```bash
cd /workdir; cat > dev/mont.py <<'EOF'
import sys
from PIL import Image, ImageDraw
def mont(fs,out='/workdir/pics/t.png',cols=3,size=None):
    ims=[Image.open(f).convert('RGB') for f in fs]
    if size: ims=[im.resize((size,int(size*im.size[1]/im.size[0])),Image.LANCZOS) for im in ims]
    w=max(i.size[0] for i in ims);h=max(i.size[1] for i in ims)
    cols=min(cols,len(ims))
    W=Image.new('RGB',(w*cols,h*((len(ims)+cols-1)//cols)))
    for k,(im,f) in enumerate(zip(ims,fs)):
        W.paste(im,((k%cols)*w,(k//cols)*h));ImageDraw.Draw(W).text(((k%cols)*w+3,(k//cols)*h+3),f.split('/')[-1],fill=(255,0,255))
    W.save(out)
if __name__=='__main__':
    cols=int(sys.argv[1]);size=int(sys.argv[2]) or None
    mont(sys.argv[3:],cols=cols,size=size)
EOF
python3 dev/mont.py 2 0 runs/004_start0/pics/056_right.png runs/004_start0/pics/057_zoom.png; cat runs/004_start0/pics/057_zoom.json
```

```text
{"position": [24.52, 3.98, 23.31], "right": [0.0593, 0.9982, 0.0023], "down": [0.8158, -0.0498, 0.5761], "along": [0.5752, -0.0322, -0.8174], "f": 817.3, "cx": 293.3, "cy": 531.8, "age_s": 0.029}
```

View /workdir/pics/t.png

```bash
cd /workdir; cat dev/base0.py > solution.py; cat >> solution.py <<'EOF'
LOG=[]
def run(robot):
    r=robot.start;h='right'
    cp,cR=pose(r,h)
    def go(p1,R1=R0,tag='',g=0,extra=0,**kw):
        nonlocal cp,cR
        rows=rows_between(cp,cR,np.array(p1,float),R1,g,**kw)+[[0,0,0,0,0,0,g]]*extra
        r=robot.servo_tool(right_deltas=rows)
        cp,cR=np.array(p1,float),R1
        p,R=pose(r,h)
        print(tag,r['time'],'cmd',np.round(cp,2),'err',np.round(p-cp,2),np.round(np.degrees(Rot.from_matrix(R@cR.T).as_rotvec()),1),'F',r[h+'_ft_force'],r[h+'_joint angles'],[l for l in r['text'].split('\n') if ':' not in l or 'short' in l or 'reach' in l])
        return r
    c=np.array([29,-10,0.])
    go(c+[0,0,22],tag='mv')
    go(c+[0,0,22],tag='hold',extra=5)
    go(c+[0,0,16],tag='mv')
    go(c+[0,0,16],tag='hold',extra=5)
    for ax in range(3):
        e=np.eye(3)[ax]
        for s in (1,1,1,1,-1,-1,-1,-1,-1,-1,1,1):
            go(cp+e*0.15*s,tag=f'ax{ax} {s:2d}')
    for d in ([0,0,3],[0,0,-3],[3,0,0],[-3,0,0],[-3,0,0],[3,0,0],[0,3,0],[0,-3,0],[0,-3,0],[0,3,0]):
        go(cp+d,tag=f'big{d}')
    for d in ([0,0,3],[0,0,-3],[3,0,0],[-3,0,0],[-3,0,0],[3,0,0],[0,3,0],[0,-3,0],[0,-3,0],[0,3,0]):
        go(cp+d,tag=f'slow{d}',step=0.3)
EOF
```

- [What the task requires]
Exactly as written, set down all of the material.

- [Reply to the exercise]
```bash
cd /workdir; cat > dev/mont.py <<'EOF'
import sys
from PIL import Image, ImageDraw
def mont(fs,out='/workdir/pics/t.png',cols=3,size=None):
    ims=[Image.open(f).convert('RGB') for f in fs]
    if size: ims=[im.resize((size,int(size*im.size[1]/im.size[0])),Image.LANCZOS) for im in ims]
    w=max(i.size[0] for i in ims);h=max(i.size[1] for i in ims)
    cols=min(cols,len(ims))
    W=Image.new('RGB',(w*cols,h*((len(ims)+cols-1)//cols)))
    for k,(im,f) in enumerate(zip(ims,fs)):
        W.paste(im,((k%cols)*w,(k//cols)*h));ImageDraw.Draw(W).text(((k%cols)*w+3,(k//cols)*h+3),f.split('/')[-1],fill=(255,0,255))
    W.save(out)
if __name__=='__main__':
    cols=int(sys.argv[1]);size=int(sys.argv[2]) or None
    mont(sys.argv[3:],cols=cols,size=size)
EOF
python3 dev/mont.py 2 0 runs/004_start0/pics/056_right.png runs/004_start0/pics/057_zoom.png; cat runs/004_start0/pics/057_zoom.json
```

```text
{"position": [24.52, 3.98, 23.31], "right": [0.0593, 0.9982, 0.0023], "down": [0.8158, -0.0498, 0.5761], "along": [0.5752, -0.0322, -0.8174], "f": 817.3, "cx": 293.3, "cy": 531.8, "age_s": 0.029}
```

View /workdir/pics/t.png

```bash
cd /workdir; cat dev/base0.py > solution.py; cat >> solution.py <<'EOF'
LOG=[]
def run(robot):
    r=robot.start;h='right'
    cp,cR=pose(r,h)
    def go(p1,R1=R0,tag='',g=0,extra=0,**kw):
        nonlocal cp,cR
        rows=rows_between(cp,cR,np.array(p1,float),R1,g,**kw)+[[0,0,0,0,0,0,g]]*extra
        r=robot.servo_tool(right_deltas=rows)
        cp,cR=np.array(p1,float),R1
        p,R=pose(r,h)
        print(tag,r['time'],'cmd',np.round(cp,2),'err',np.round(p-cp,2),np.round(np.degrees(Rot.from_matrix(R@cR.T).as_rotvec()),1),'F',r[h+'_ft_force'],r[h+'_joint angles'],[l for l in r['text'].split('\n') if ':' not in l or 'short' in l or 'reach' in l])
        return r
    c=np.array([29,-10,0.])
    go(c+[0,0,22],tag='mv')
    go(c+[0,0,22],tag='hold',extra=5)
    go(c+[0,0,16],tag='mv')
    go(c+[0,0,16],tag='hold',extra=5)
    for ax in range(3):
        e=np.eye(3)[ax]
        for s in (1,1,1,1,-1,-1,-1,-1,-1,-1,1,1):
            go(cp+e*0.15*s,tag=f'ax{ax} {s:2d}')
    for d in ([0,0,3],[0,0,-3],[3,0,0],[-3,0,0],[-3,0,0],[3,0,0],[0,3,0],[0,-3,0],[0,-3,0],[0,3,0]):
        go(cp+d,tag=f'big{d}')
    for d in ([0,0,3],[0,0,-3],[3,0,0],[-3,0,0],[-3,0,0],[3,0,0],[0,3,0],[0,-3,0],[0,-3,0],[0,3,0]):
        go(cp+d,tag=f'slow{d}',step=0.3)
EOF
```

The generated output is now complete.